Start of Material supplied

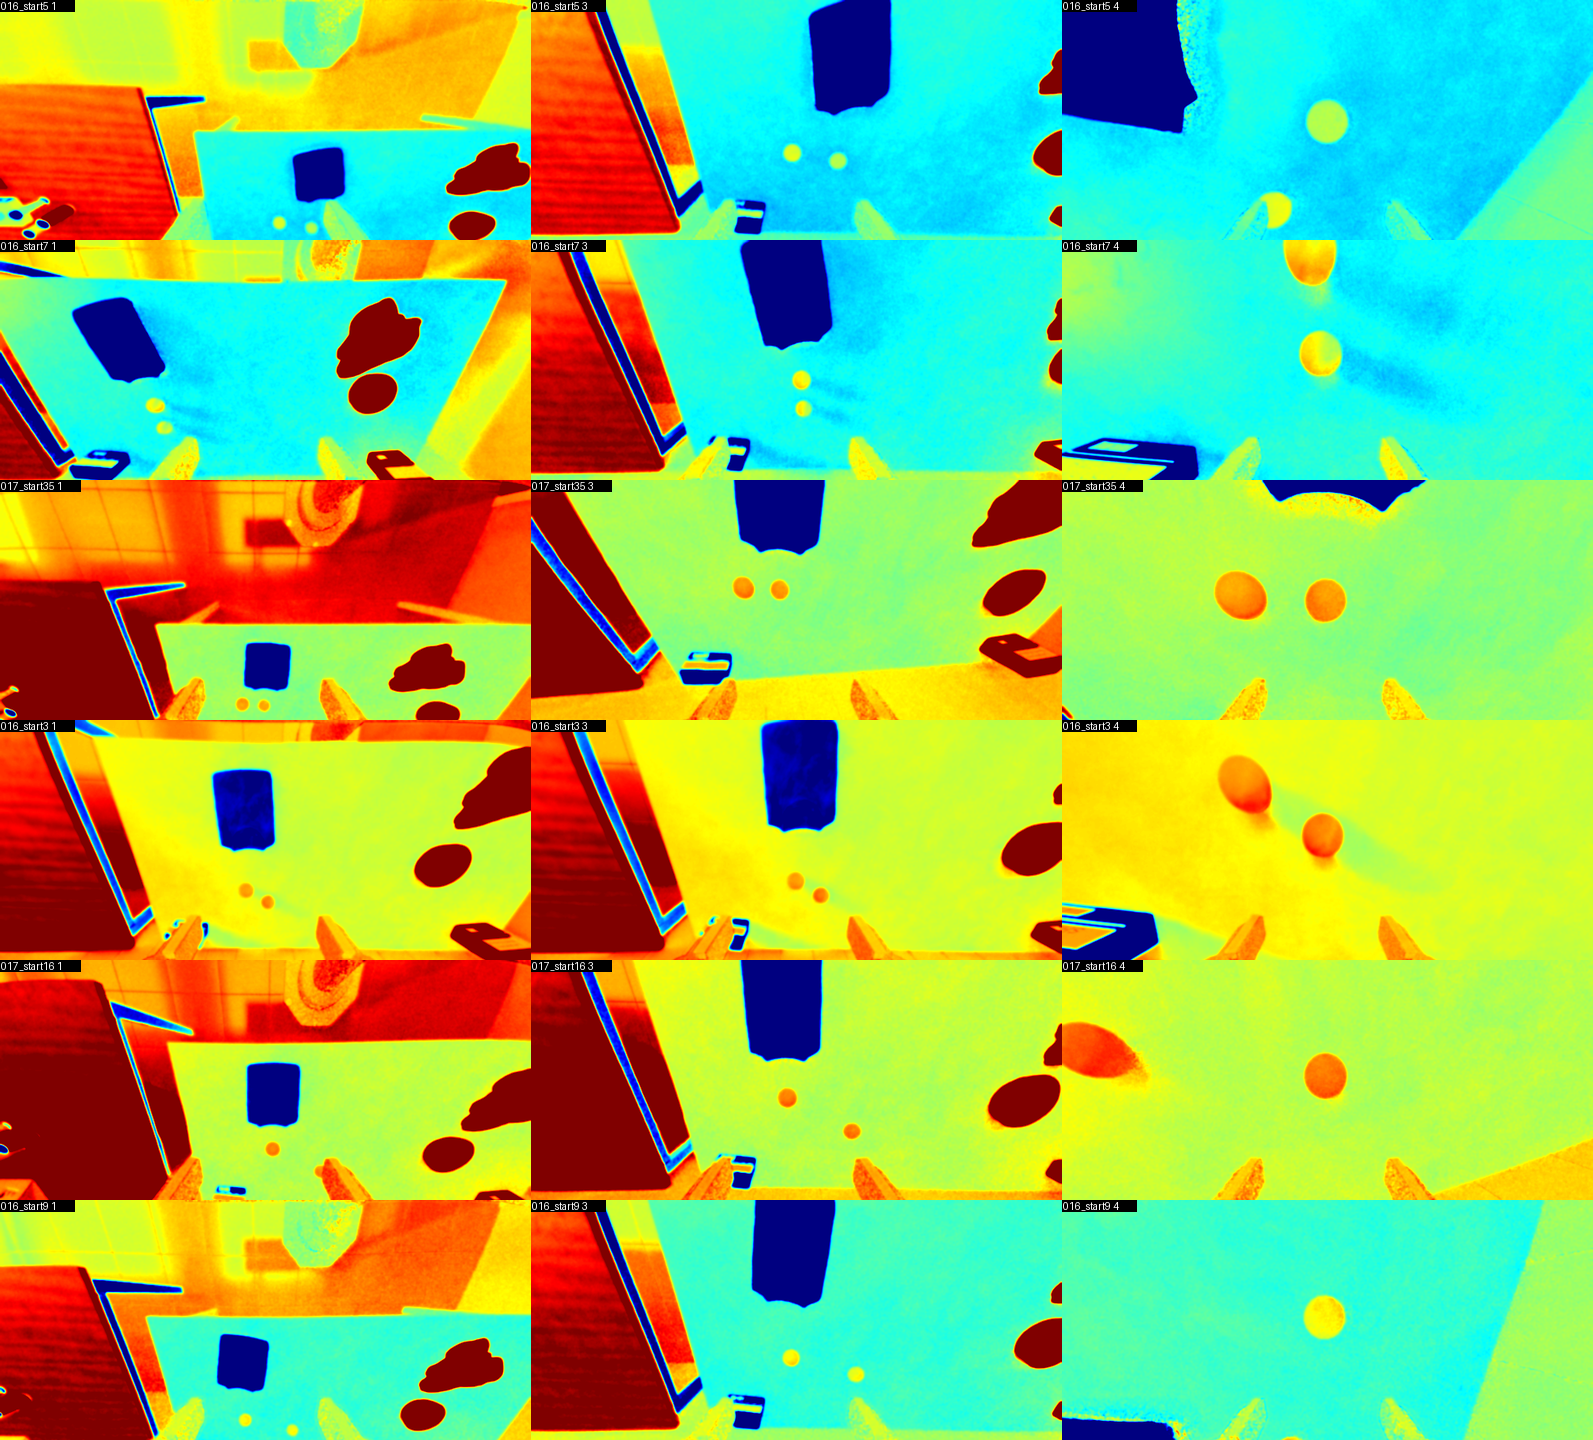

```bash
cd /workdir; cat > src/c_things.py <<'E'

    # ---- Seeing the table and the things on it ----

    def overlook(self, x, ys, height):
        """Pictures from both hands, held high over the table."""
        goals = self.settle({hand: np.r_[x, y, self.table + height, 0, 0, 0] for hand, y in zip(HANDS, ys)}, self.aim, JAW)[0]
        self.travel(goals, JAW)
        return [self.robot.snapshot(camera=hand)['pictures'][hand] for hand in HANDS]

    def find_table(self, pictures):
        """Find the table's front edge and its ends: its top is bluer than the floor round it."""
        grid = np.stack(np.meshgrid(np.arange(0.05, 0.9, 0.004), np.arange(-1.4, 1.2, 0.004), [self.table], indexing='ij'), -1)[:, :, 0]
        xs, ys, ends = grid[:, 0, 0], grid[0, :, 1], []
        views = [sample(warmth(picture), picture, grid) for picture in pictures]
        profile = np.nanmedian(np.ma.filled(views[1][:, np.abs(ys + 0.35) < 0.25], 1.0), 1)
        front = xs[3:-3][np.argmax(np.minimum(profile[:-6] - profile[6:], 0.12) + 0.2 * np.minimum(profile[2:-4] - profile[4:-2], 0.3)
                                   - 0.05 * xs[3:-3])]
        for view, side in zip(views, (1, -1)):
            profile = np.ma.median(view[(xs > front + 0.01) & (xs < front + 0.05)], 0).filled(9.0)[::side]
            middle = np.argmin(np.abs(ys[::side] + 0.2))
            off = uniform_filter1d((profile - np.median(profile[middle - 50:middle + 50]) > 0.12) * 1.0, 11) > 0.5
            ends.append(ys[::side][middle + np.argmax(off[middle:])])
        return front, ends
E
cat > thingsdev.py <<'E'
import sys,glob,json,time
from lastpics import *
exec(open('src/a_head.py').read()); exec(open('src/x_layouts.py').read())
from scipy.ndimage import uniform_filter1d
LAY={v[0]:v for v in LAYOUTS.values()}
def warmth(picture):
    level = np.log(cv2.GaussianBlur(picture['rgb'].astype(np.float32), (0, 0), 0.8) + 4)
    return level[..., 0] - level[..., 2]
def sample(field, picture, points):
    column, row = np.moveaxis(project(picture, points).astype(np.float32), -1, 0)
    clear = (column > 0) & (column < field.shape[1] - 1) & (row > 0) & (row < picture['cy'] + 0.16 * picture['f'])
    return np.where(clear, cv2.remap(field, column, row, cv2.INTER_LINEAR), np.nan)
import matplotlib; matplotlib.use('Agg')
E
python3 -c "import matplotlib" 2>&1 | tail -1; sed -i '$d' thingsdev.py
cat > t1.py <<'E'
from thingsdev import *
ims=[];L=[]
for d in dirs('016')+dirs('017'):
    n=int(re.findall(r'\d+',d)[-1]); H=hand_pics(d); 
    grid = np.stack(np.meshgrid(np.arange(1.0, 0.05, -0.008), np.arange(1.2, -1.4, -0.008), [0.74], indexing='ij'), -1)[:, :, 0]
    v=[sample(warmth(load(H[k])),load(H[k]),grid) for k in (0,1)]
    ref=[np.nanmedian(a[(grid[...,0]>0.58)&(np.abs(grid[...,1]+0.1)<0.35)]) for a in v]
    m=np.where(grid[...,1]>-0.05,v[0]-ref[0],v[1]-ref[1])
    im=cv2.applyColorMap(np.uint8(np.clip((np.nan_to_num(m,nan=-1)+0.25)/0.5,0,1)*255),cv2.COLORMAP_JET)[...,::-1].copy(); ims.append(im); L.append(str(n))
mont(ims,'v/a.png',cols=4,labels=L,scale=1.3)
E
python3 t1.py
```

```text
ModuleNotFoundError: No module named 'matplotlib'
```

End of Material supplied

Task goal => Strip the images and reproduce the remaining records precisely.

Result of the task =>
```bash
cd /workdir; cat > src/c_things.py <<'E'

    # ---- Seeing the table and the things on it ----

    def overlook(self, x, ys, height):
        """Pictures from both hands, held high over the table."""
        goals = self.settle({hand: np.r_[x, y, self.table + height, 0, 0, 0] for hand, y in zip(HANDS, ys)}, self.aim, JAW)[0]
        self.travel(goals, JAW)
        return [self.robot.snapshot(camera=hand)['pictures'][hand] for hand in HANDS]

    def find_table(self, pictures):
        """Find the table's front edge and its ends: its top is bluer than the floor round it."""
        grid = np.stack(np.meshgrid(np.arange(0.05, 0.9, 0.004), np.arange(-1.4, 1.2, 0.004), [self.table], indexing='ij'), -1)[:, :, 0]
        xs, ys, ends = grid[:, 0, 0], grid[0, :, 1], []
        views = [sample(warmth(picture), picture, grid) for picture in pictures]
        profile = np.nanmedian(np.ma.filled(views[1][:, np.abs(ys + 0.35) < 0.25], 1.0), 1)
        front = xs[3:-3][np.argmax(np.minimum(profile[:-6] - profile[6:], 0.12) + 0.2 * np.minimum(profile[2:-4] - profile[4:-2], 0.3)
                                   - 0.05 * xs[3:-3])]
        for view, side in zip(views, (1, -1)):
            profile = np.ma.median(view[(xs > front + 0.01) & (xs < front + 0.05)], 0).filled(9.0)[::side]
            middle = np.argmin(np.abs(ys[::side] + 0.2))
            off = uniform_filter1d((profile - np.median(profile[middle - 50:middle + 50]) > 0.12) * 1.0, 11) > 0.5
            ends.append(ys[::side][middle + np.argmax(off[middle:])])
        return front, ends
E
cat > thingsdev.py <<'E'
import sys,glob,json,time
from lastpics import *
exec(open('src/a_head.py').read()); exec(open('src/x_layouts.py').read())
from scipy.ndimage import uniform_filter1d
LAY={v[0]:v for v in LAYOUTS.values()}
def warmth(picture):
    level = np.log(cv2.GaussianBlur(picture['rgb'].astype(np.float32), (0, 0), 0.8) + 4)
    return level[..., 0] - level[..., 2]
def sample(field, picture, points):
    column, row = np.moveaxis(project(picture, points).astype(np.float32), -1, 0)
    clear = (column > 0) & (column < field.shape[1] - 1) & (row > 0) & (row < picture['cy'] + 0.16 * picture['f'])
    return np.where(clear, cv2.remap(field, column, row, cv2.INTER_LINEAR), np.nan)
import matplotlib; matplotlib.use('Agg')
E
python3 -c "import matplotlib" 2>&1 | tail -1; sed -i '$d' thingsdev.py
cat > t1.py <<'E'
from thingsdev import *
ims=[];L=[]
for d in dirs('016')+dirs('017'):
    n=int(re.findall(r'\d+',d)[-1]); H=hand_pics(d); 
    grid = np.stack(np.meshgrid(np.arange(1.0, 0.05, -0.008), np.arange(1.2, -1.4, -0.008), [0.74], indexing='ij'), -1)[:, :, 0]
    v=[sample(warmth(load(H[k])),load(H[k]),grid) for k in (0,1)]
    ref=[np.nanmedian(a[(grid[...,0]>0.58)&(np.abs(grid[...,1]+0.1)<0.35)]) for a in v]
    m=np.where(grid[...,1]>-0.05,v[0]-ref[0],v[1]-ref[1])
    im=cv2.applyColorMap(np.uint8(np.clip((np.nan_to_num(m,nan=-1)+0.25)/0.5,0,1)*255),cv2.COLORMAP_JET)[...,::-1].copy(); ims.append(im); L.append(str(n))
mont(ims,'v/a.png',cols=4,labels=L,scale=1.3)
E
python3 t1.py
```

```text
ModuleNotFoundError: No module named 'matplotlib'
```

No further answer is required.